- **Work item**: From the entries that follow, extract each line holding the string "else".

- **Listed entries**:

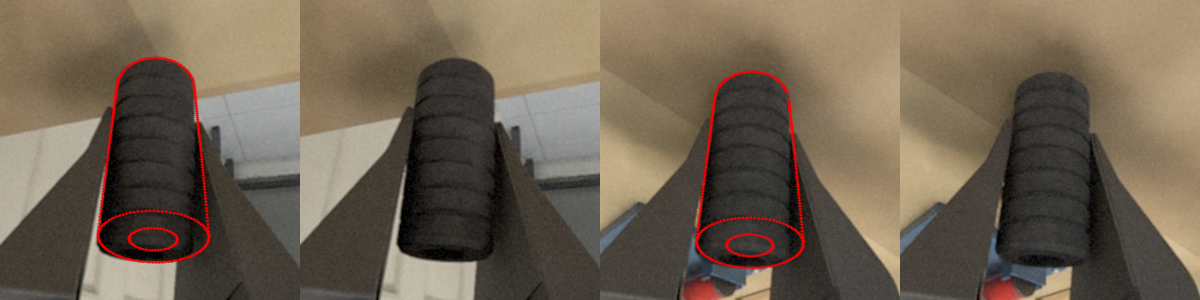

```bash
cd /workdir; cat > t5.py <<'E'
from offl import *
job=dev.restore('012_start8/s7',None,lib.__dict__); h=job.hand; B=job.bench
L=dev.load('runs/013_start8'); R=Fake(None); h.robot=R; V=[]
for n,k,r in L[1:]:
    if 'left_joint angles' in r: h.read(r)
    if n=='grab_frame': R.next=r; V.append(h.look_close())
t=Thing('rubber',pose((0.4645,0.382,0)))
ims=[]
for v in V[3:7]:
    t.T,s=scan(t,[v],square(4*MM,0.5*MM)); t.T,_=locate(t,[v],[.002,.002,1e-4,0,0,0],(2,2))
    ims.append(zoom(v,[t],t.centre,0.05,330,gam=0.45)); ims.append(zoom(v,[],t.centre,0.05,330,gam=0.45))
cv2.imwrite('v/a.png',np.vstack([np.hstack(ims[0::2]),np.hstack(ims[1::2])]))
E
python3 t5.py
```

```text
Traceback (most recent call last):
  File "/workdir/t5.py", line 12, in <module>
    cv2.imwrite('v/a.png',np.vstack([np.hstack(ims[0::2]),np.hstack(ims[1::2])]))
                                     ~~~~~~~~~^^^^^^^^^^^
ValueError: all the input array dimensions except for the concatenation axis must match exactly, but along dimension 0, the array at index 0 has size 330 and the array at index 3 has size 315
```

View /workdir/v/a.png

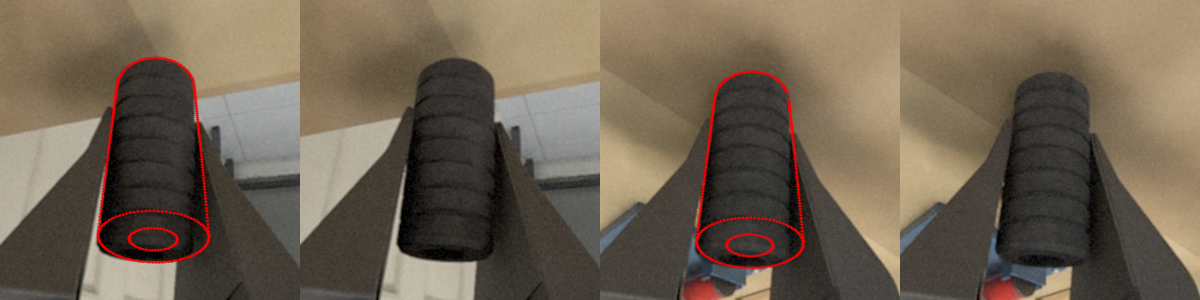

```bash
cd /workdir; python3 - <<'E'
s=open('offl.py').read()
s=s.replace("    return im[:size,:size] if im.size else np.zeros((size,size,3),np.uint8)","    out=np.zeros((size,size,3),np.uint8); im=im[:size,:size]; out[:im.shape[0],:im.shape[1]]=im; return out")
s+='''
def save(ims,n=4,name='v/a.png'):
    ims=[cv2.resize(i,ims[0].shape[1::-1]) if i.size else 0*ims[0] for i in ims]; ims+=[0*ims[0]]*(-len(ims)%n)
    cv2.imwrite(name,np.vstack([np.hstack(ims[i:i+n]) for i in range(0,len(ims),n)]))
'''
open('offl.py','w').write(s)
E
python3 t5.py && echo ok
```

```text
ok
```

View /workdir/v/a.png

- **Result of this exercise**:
s=s.replace("    return im[:size,:size] if im.size else np.zeros((size,size,3),np.uint8)","    out=np.zeros((size,size,3),np.uint8); im=im[:size,:size]; out[:im.shape[0],:im.shape[1]]=im; return out")
    ims=[cv2.resize(i,ims[0].shape[1::-1]) if i.size else 0*ims[0] for i in ims]; ims+=[0*ims[0]]*(-len(ims)%n)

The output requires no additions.